“Well, in the first place,” he said, “did it strike you as a curious fact that Miss Banks, and she alone, was apparently disturbed by that dog’s infernal barking?”
“It hadn’t struck me,” I admitted; and just because I had not remarked that anomaly for myself, I was instantly prepared to treat it as unworthy of notice. “I suppose her father and mother and the servants, and so on, heard her let us in,” I said.
Jervaise jeered at that. “Oh! my good man,” he said.
“Well, why not?” I returned peevishly.
“I put it to you,” he said, “whether in those circumstances the family’s refusal to make an appearance admits of any ordinary explanation?”
I could see, now, that it did not; but having committed myself to a point of view, I determined to uphold it. “Why should they come down?” I asked.
“Common curiosity would be a sufficient inducement, I should imagine,” Jervaise replied with a snort of contempt, “to say nothing of a reasonable anxiety to know why any one should call at two o’clock in the morning.

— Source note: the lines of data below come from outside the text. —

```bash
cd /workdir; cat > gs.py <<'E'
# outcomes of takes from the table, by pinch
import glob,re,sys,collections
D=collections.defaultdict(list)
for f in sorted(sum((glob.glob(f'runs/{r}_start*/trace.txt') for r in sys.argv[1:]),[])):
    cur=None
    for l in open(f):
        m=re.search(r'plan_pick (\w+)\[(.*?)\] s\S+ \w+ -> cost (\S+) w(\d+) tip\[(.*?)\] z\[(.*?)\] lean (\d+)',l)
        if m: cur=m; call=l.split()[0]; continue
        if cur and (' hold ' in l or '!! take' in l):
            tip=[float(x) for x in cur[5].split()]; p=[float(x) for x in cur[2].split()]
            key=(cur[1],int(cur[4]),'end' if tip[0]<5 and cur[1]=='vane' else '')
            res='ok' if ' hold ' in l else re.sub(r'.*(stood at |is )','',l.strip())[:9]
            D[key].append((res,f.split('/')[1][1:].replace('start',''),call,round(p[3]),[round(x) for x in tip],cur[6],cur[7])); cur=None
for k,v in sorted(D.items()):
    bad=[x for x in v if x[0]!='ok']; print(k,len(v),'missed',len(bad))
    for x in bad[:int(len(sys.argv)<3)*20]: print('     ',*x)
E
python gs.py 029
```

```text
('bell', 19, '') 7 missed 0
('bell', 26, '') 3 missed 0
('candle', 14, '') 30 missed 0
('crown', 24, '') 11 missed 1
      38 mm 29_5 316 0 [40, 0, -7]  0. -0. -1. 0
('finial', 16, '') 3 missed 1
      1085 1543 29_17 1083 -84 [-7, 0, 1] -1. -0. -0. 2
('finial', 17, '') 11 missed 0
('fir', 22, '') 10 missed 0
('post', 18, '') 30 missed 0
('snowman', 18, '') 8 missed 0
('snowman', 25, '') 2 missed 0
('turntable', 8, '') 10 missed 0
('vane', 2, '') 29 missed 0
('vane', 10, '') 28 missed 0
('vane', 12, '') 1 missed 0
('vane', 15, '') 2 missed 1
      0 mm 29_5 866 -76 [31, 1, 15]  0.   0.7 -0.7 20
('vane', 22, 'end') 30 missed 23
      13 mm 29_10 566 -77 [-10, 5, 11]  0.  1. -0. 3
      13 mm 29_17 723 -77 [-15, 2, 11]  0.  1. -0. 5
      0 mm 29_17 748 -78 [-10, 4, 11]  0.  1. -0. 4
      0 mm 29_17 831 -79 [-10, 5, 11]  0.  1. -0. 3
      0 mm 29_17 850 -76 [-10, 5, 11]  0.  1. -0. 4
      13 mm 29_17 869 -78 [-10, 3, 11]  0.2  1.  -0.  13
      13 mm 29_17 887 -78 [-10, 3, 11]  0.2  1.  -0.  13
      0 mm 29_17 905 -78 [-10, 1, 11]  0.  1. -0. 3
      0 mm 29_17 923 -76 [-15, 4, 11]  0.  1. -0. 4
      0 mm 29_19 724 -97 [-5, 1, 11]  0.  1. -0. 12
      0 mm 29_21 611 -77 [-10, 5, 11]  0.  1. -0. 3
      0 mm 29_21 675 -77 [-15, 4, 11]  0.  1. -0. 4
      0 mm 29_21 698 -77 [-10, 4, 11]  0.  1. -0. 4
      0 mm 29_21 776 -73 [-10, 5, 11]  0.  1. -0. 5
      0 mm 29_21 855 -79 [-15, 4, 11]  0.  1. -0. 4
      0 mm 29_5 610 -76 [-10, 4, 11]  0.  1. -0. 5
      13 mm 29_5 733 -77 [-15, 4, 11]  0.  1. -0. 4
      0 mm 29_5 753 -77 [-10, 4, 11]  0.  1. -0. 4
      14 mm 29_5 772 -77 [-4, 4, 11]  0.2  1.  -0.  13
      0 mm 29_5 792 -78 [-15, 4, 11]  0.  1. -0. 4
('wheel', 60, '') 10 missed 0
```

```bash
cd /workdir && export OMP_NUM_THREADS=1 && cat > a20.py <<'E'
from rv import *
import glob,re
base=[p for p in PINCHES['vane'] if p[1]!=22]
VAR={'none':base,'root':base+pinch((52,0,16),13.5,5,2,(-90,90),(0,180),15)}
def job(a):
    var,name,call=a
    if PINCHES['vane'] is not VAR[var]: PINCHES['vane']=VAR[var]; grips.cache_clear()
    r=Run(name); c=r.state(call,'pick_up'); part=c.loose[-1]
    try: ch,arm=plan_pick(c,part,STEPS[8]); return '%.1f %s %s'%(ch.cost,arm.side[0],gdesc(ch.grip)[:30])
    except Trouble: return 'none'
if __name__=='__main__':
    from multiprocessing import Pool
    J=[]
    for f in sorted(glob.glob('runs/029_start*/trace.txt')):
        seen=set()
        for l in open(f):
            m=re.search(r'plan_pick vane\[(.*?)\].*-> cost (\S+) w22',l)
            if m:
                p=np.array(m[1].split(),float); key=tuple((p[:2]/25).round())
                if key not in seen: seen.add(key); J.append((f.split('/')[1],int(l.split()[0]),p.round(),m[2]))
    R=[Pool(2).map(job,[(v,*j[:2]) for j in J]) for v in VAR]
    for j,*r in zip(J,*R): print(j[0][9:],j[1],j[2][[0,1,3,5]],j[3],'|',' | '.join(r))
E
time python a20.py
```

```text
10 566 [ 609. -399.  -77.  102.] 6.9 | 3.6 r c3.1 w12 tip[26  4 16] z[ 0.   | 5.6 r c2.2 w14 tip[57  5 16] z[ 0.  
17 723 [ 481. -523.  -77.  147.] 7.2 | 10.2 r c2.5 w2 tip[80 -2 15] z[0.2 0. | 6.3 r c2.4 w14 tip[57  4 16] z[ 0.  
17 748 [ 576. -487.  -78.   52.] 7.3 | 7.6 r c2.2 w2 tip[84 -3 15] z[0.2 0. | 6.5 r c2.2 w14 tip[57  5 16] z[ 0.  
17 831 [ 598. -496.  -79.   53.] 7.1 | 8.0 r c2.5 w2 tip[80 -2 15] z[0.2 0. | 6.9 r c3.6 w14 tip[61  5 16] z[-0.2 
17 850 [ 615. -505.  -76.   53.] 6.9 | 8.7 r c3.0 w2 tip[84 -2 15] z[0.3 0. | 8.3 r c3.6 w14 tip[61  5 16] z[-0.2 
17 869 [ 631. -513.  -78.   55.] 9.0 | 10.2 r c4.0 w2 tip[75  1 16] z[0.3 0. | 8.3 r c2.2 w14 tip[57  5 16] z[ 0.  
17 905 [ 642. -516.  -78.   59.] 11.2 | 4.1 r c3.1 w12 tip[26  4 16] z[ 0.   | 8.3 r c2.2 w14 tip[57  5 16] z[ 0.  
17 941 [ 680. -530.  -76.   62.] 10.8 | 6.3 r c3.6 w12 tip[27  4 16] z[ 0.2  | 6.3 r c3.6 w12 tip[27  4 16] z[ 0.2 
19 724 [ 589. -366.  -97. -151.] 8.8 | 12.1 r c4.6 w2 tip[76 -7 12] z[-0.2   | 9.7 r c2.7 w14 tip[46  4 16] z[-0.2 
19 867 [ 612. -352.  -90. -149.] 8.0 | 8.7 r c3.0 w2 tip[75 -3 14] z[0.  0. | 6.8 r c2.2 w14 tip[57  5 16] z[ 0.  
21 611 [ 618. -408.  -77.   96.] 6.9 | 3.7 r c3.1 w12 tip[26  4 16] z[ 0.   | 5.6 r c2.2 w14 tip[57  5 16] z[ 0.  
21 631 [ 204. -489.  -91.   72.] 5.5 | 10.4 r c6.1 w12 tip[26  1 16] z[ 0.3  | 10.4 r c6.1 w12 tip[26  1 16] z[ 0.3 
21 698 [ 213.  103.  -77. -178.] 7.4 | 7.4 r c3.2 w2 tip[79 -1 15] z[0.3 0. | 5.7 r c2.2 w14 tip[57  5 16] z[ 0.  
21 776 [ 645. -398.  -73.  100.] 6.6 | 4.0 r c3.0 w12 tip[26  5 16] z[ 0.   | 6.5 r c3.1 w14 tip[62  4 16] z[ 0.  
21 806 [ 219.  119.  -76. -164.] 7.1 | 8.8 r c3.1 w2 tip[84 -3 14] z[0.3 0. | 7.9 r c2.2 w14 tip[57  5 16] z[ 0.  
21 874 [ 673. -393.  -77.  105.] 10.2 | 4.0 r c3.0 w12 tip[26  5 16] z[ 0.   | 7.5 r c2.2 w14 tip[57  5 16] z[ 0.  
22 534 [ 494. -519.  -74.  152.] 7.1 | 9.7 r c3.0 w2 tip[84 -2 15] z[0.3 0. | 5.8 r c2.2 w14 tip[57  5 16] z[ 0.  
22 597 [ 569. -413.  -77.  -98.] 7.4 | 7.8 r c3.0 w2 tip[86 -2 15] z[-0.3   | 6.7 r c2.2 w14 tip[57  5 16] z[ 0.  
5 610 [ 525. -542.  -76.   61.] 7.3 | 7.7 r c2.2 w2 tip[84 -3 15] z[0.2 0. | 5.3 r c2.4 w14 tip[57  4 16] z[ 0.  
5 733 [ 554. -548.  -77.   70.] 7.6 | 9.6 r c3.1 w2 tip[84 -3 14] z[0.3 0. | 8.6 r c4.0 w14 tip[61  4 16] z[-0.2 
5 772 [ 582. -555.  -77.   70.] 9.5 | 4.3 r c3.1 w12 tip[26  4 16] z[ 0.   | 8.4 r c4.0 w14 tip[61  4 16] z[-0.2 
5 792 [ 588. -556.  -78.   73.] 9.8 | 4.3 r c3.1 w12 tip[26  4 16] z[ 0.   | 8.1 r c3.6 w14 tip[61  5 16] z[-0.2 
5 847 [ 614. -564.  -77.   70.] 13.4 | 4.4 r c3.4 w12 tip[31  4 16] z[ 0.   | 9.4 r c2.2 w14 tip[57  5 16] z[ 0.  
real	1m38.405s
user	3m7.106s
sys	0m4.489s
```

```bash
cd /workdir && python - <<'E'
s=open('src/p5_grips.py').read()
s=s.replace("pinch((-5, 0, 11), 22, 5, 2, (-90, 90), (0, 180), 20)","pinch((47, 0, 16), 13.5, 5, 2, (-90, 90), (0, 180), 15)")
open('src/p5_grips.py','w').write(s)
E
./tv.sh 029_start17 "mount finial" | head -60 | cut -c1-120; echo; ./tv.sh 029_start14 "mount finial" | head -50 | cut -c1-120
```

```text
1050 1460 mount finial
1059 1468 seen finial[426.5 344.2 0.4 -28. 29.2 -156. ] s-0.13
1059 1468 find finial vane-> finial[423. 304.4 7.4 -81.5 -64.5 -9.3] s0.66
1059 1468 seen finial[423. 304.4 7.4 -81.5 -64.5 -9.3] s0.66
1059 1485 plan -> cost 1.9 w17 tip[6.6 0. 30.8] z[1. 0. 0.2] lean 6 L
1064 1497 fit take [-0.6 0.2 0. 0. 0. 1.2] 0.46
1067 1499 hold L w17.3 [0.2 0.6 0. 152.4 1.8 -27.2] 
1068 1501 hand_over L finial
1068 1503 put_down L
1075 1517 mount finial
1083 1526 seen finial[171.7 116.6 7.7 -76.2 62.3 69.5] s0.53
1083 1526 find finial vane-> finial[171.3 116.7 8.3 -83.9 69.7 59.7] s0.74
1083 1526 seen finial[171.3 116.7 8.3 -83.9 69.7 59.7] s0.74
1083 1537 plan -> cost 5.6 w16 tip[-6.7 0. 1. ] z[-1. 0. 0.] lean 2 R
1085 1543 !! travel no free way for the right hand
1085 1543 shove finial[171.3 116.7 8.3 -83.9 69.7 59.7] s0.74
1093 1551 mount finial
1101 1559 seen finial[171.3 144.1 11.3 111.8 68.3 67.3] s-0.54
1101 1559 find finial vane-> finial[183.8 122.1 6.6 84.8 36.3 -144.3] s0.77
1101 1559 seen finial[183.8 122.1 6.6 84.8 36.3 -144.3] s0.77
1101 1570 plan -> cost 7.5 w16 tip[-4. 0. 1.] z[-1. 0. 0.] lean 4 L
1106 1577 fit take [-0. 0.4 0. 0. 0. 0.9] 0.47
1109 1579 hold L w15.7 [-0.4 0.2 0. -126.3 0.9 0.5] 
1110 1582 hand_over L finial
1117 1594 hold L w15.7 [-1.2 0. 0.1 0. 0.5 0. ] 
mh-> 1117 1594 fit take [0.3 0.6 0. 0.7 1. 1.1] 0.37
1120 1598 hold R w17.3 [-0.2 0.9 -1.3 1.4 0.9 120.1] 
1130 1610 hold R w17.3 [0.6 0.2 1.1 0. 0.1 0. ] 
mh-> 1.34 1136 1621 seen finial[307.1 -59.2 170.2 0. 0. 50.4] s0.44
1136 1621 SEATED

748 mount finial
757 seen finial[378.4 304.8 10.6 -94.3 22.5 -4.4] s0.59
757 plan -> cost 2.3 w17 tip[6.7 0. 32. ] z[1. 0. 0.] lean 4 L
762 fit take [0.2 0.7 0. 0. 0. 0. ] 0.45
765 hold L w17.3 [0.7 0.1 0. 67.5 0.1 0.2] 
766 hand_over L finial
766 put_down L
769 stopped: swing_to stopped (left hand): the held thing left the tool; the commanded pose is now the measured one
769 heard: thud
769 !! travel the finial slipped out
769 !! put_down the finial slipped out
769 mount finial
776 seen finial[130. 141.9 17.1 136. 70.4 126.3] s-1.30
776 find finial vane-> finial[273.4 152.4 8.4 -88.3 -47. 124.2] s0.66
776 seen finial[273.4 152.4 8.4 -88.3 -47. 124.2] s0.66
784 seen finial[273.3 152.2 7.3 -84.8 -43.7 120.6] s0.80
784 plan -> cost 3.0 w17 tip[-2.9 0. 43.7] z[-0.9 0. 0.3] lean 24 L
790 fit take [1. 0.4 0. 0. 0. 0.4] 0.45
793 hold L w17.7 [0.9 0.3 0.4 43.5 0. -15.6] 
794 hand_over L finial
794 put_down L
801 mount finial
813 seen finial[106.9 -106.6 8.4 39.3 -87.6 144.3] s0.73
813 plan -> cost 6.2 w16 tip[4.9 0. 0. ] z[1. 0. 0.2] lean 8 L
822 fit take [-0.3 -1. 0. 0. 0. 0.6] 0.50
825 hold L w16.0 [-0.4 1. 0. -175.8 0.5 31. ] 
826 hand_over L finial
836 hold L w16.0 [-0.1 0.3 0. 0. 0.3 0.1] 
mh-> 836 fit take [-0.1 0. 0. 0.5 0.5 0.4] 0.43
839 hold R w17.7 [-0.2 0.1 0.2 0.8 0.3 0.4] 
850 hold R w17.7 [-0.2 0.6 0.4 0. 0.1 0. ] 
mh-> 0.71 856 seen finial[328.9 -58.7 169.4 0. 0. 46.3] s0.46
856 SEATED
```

It isn’t usual, you know—outside the theatrical world, perhaps.”
I chose to ignore the sneer conveyed by his last sentence.
“They may be very heavy sleepers,” I tried, fully aware of the inanity of my suggestion.
Jervaise laughed unpleasantly, a nasty hoot of derision. “Don’t be a damned fool,” he said. “The human being isn’t born who could sleep through that hullabaloo.”